Przed nami 2. dzień FILM(org)OWYCH Mistrzostw Europy! Dziś na boiska wybiegną reprezentanci Walii i Szwajcarii. 12.06 zmagania rozpoczną również kraje z grupy B, czyli Dania, Finlandia, Belgia i Rosja. Zachęcamy was do wspierania swoich ulubionych kinematografii europejskich! Oto link do reguł zabawy.
WYNIKI 1. DNIA FME:
WŁOCHY – TURCJA 71 : 30
FME Dzień 2. Mecz: Walia – Szwajcaria
Drugi mecz grupy A. Chociaż zarówno Walia, jak i Szwajcaria nie są wymieniani w gronie faworytów do zwycięstwa w grupie A, to pojedynek tych dwóch drużyn zapowiada się niezwykle pasjonująco. Pierwszy turniejowy mecz jest bowiem zawsze niezwykle ważny i doskonale wie o tym każdy z reprezentacyjnych selekcjonerów. Która z rywalizujących drużyn lepiej rozpocznie FILM(org)OWE Mistrzostwa Europy?
Który z poniższych filmów jest według was lepszy? Który bardziej wam się podobał? Pamiętajcie o oddaniu głosu w formularzu pod opisami proponowanych przez trenerów tytułów.
WALIA – Moja łódź podwodna (2010)
Niby w temacie filmów o nastolatkach i coming of age powiedziano już wszystko, ale co jakiś czas zdarzy się film taki jak Moja łódź podwodna Richarda Ayoadego – bezpretensjonalna, cechująca się unikalnym klimatem i… urocza. Opowieść o nieśmiałym Olivierze dorastającym w prowincjonalnej walijskiej miejscowości i przeżywającego swoje zwyczajne życie jak pasjonujący film to uniwersalna, a na swój sposób na wskroś współczesna historia o indywidualnym spojrzeniu na świat i potrzebie dzielenia się nim z drugim człowiekiem. Całość skąpana jest w specyficznym, cierpko-zabawnym brytyjskim (i walijskim zarazem) klimacie, gwarantującym zarówno wzruszenie, jak i uśmiech. [Tomasz Raczkowski]
SZWAJCARIA – Nazywam się Cukinia (2016)
Animowany underdog.
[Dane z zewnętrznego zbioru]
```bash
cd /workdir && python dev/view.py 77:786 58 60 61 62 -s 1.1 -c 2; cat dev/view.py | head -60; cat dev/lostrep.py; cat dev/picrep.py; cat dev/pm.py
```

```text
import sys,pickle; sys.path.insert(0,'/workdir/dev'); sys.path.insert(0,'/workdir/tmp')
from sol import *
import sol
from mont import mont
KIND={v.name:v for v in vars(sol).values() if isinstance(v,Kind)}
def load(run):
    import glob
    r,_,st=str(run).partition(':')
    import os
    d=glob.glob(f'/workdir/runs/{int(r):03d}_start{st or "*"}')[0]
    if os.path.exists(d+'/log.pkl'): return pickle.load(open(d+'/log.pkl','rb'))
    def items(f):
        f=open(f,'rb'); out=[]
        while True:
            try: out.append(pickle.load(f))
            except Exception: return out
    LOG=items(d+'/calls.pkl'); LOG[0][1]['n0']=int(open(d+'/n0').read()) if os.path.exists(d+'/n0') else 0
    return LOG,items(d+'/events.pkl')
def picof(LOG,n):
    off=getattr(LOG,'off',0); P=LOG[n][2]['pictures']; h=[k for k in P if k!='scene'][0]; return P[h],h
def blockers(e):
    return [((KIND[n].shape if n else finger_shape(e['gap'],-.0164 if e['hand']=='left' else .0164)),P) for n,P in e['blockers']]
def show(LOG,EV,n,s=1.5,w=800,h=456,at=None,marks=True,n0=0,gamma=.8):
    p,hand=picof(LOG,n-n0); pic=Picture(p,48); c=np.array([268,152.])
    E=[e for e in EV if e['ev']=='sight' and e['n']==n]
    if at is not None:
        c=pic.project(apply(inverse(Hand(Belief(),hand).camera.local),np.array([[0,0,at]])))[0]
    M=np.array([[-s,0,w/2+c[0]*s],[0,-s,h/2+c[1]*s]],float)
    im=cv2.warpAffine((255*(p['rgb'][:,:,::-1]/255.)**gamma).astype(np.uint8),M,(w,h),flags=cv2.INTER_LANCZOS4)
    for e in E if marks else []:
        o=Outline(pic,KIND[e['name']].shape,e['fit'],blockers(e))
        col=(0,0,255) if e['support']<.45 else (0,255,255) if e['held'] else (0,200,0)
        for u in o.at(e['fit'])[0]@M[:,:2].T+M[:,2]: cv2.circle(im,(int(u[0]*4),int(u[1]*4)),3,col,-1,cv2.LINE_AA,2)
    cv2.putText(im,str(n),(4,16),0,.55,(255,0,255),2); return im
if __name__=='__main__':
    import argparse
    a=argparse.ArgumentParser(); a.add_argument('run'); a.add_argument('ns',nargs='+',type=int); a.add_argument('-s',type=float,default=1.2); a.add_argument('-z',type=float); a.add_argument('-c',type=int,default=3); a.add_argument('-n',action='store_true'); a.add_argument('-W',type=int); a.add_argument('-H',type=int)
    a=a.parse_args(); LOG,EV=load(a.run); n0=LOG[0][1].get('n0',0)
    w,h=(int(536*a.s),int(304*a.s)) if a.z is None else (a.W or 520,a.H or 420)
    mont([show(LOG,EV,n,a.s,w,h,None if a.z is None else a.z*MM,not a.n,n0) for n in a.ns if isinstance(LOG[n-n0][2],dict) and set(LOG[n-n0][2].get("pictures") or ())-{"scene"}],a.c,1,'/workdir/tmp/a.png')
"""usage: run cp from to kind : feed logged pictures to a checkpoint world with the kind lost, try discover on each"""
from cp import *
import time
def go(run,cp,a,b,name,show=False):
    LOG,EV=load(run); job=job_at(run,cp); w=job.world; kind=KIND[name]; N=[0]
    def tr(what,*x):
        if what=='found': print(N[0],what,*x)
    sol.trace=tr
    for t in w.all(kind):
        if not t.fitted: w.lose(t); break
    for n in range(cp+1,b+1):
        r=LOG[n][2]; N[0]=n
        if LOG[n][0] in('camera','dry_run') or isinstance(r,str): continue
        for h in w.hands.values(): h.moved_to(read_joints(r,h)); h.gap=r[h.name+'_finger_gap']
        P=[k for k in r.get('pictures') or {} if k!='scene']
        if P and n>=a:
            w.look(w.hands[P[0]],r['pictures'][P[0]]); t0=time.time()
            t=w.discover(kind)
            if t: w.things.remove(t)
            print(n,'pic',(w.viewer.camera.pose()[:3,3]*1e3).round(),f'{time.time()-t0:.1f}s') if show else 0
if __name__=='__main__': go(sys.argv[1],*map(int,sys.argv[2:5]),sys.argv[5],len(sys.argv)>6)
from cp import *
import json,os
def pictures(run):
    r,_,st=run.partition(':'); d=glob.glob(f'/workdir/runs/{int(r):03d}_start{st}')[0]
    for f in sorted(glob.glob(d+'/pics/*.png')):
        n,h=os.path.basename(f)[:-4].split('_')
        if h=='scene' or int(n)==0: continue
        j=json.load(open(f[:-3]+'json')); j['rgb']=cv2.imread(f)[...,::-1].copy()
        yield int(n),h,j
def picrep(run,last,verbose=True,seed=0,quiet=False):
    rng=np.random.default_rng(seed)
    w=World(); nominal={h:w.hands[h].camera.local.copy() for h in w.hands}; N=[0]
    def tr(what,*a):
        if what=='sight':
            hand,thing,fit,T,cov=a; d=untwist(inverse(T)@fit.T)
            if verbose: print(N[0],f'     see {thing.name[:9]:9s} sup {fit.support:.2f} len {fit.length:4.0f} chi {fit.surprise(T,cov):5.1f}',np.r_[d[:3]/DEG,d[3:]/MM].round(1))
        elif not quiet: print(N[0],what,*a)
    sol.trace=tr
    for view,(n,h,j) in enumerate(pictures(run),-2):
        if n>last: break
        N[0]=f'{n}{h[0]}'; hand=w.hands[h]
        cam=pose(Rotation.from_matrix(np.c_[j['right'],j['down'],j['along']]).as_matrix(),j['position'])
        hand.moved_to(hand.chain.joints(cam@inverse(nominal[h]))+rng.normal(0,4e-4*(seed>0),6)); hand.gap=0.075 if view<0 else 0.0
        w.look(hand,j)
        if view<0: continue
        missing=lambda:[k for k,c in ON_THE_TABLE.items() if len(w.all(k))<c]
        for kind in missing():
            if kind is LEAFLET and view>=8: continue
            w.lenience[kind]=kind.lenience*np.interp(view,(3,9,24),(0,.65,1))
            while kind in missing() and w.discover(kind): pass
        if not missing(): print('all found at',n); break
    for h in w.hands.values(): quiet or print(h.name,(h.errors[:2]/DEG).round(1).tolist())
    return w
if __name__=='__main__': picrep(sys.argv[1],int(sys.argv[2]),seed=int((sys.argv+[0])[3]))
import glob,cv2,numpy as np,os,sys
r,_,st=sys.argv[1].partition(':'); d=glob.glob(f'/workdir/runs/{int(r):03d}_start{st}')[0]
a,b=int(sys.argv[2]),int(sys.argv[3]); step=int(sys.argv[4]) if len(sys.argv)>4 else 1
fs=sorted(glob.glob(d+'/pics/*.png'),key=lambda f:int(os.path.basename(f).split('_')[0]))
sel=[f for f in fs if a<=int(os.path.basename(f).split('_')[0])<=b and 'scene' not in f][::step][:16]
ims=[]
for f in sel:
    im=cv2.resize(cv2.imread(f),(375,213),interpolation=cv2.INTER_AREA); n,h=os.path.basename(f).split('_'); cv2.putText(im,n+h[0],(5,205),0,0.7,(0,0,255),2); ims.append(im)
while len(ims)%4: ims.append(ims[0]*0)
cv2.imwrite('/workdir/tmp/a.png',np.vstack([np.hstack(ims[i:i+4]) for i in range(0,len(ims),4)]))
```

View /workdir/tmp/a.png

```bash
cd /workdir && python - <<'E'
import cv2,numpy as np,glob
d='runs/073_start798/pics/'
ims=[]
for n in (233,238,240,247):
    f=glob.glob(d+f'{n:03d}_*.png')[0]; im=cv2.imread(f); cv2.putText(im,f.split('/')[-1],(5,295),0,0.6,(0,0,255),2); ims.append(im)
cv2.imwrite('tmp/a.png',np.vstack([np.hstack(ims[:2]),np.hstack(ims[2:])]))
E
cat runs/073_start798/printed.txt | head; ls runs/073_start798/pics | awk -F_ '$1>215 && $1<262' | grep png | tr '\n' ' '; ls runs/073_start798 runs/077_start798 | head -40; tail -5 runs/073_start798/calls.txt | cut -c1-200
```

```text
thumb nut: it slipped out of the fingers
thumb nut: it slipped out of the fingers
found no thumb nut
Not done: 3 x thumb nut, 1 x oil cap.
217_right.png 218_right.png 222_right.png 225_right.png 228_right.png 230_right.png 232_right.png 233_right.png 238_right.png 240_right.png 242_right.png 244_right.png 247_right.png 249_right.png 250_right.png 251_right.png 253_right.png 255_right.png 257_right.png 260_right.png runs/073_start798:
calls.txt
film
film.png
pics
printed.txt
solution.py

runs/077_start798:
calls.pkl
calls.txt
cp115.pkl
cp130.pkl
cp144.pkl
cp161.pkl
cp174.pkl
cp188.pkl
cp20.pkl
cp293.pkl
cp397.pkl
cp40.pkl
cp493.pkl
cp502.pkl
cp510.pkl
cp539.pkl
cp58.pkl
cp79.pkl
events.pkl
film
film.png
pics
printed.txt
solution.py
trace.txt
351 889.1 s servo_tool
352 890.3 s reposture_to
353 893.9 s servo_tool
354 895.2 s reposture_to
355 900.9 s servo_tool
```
Oto plastusiowa bajeczka z drugiej ligi światowej animacji – Szwajcaria wręcz jest nieobecna na mapie – która w swoim czasie podbiła serca wszystkich tych, którzy mieli okazję ją zobaczyć. Nominowana do Oscara i Złotych Globów, zdobyła kilka nagród europejskich, a wisienką na torcie międzynarodowego sukcesu była nagroda od publiczności Warszawskiego Festiwalu Filmowego. Powiedzieć, że zasłużenie, to mało powiedzieć – to zdecydowanie jedno z najdojrzalszych dzieł animowanych ostatnich lat, nieustępujące takiemu Pixarowi jakością emocji, a przy tym zdecydowanie odważniej mierzy się z niebanalnymi problemami (samotność, alkoholizm, inność, przykry bagaż doświadczeń niesiony przez dziecko) sięgając jednocześnie do poklatkowej formy idealnie współgrającej z treścią. Nazywam się Cukinia to trochę ponad godzina czegoś naprawdę świeżego, ożywczego i prawdziwie niekonwencjonalnego. Film dydaktyczny, ale nienachalny; wartościowy dla dzieci, ale jeszcze wartościowszy dla dorosłych. Cudo. [Rafał Oświeciński]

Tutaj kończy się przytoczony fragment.